As HBsAg seroclearance is associated with a good prognosis in CHB, it is currently recognised as the desirable treatment endpoint, also known as functional cure, and has thus attracted great clinical and research interest [14]. For years researchers have been looking for factors that predict or are associated with functional cure of CHB. Viral factors that has been demonstrated to correlate with the incidence of HBsAg seroclearance include HBeAg(-) [15], low baseline HBsAg and HBV DNA levels [15, 16]. Host factors that has been demonstrated to be associated with HBsAg seroclearance include age, male [15, 17,18,19,20,21,22], hepatic steatosis [23,24,25,26], several single nucleotide polymorphisms (SNPs) [27,28,29], or host epigenetics regulatory elements like microRNA [30]. Another biomarker, antibody to hepatitis B core antigen (anti-HBc), is detectable in the blood among people with history of exposure to HBV. In contrast to anti-HBs – a neutralizing antibody which can form complexes with HBsAg to control HBV spread [31], the function of anti-HBc is largely unknown apart from being a marker of viral exposure [32]. A study carried out in Taiwan found that CHB patients with anti-HBc levels < 3 log IU/mL with undetectable HBV DNA had significantly greater odds in achieving HBsAg seroclearance within 10 years [33]. Another study found that low baseline anti-HBc IgG levels were associated with HBsAg seroclearance in patients who underwent nucleoside analogue (NUC)-induced HBeAg seroclearance [34, 35].
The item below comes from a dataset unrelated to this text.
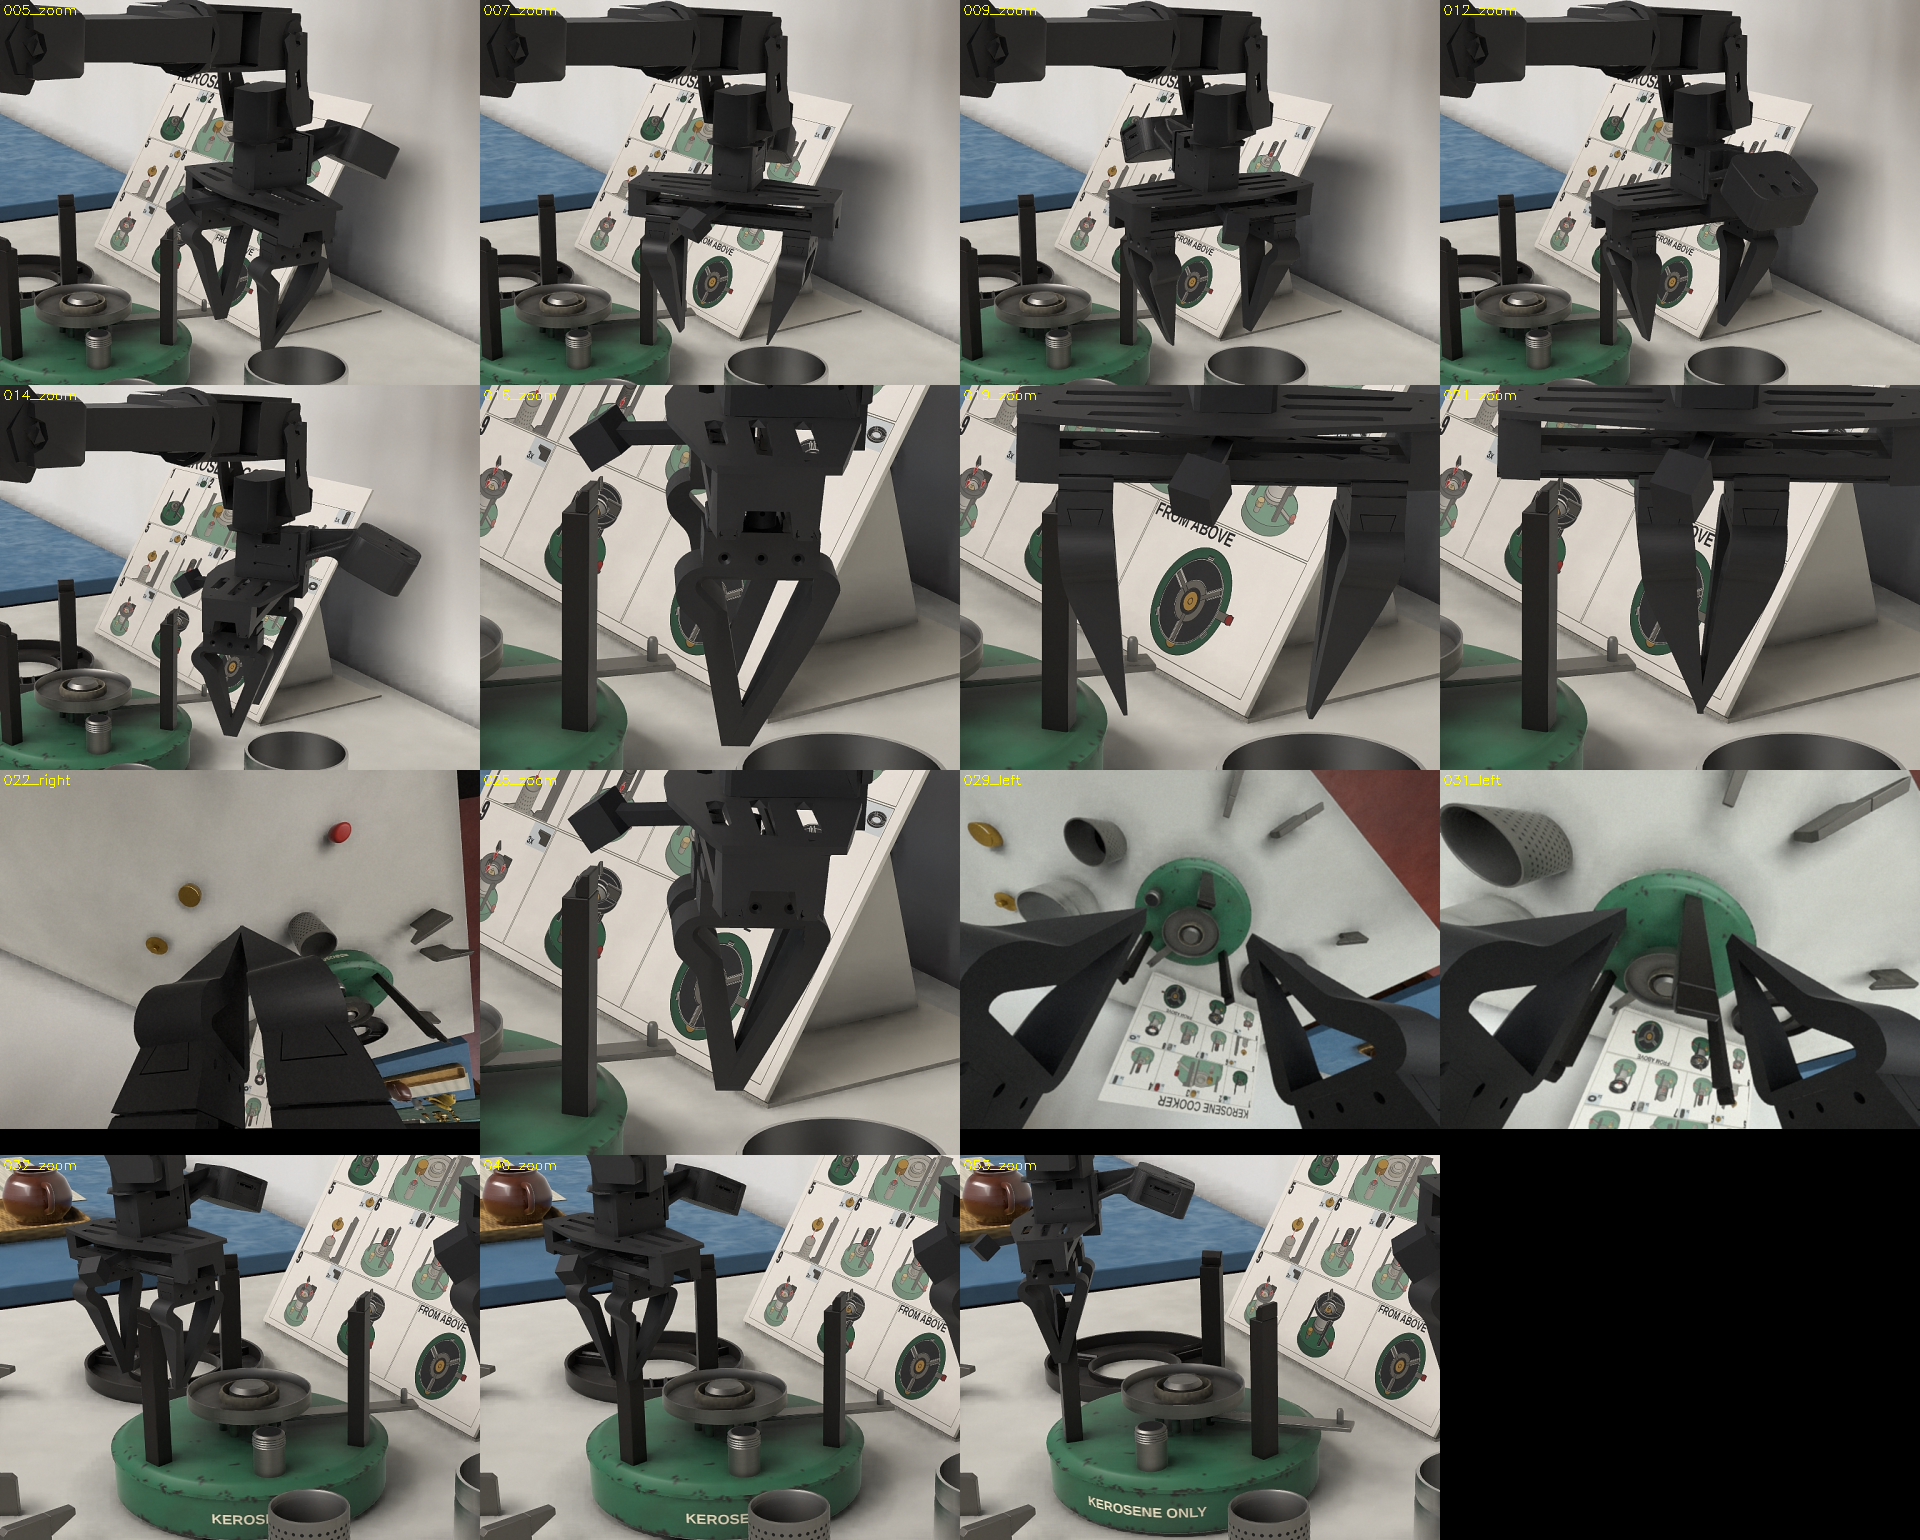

The current study is designed to explore the possibility of quantifying anti-HBc, a non-neutralizing antibody generated by host immune system in response to chronic hepatitis B infection, as a potential predictive marker of subsequent spontaneous HBsAg seroclearance.

Materials and methods

Study population and format

This study is a retrospective, longitudinal case-control study that used data and plasma samples collected from 2005 to 2021 from the liver clinic at Queen Mary Hospital in Hong Kong. During this period, a total of 360 chronic hepatitis B (CHB) patients developed HBsAg seroclearance. After exclusion of subjects that did not have retrievable plasma samples or did not fulfil the criteria listed below, the study eventually included 120 patients with CHB who developed spontaneous HBsAg seroclearance (referred to as “s-losers”) and age- and gender-matched with 120 treatment-naïve patients with CHB who remained seropositive for HBsAg (referred to as “controls”) in a 1:1 ratio. Plasma levels of anti-HBc were measured at various time points up to 10 years before HBsAg seroclearance or the reference point for the control group. The time points used were 10–8 (-10 to -8), 8–5 (-8 to -5), 5–3 (-5 to -3), 3–1 (-3 to -1), and 1–0 (-1 to 0) years prior to HBsAg seroclearance. All participating CHB patients were negative for HBeAg. Patients with cirrhosis, HCC, other chronic liver diseases, co-infections with hepatitis C virus, hepatitis D virus and human immunodeficiency virus were excluded. The study follows the Declaration of Helsinki. This study received approval from The Institutional Review Board of the University of Hong Kong/ Hospital Authority Hong Kong West Cluster (HKU/HA HKW IRB). The IRB reference number is UW 20–426. All participants provided written informed consent.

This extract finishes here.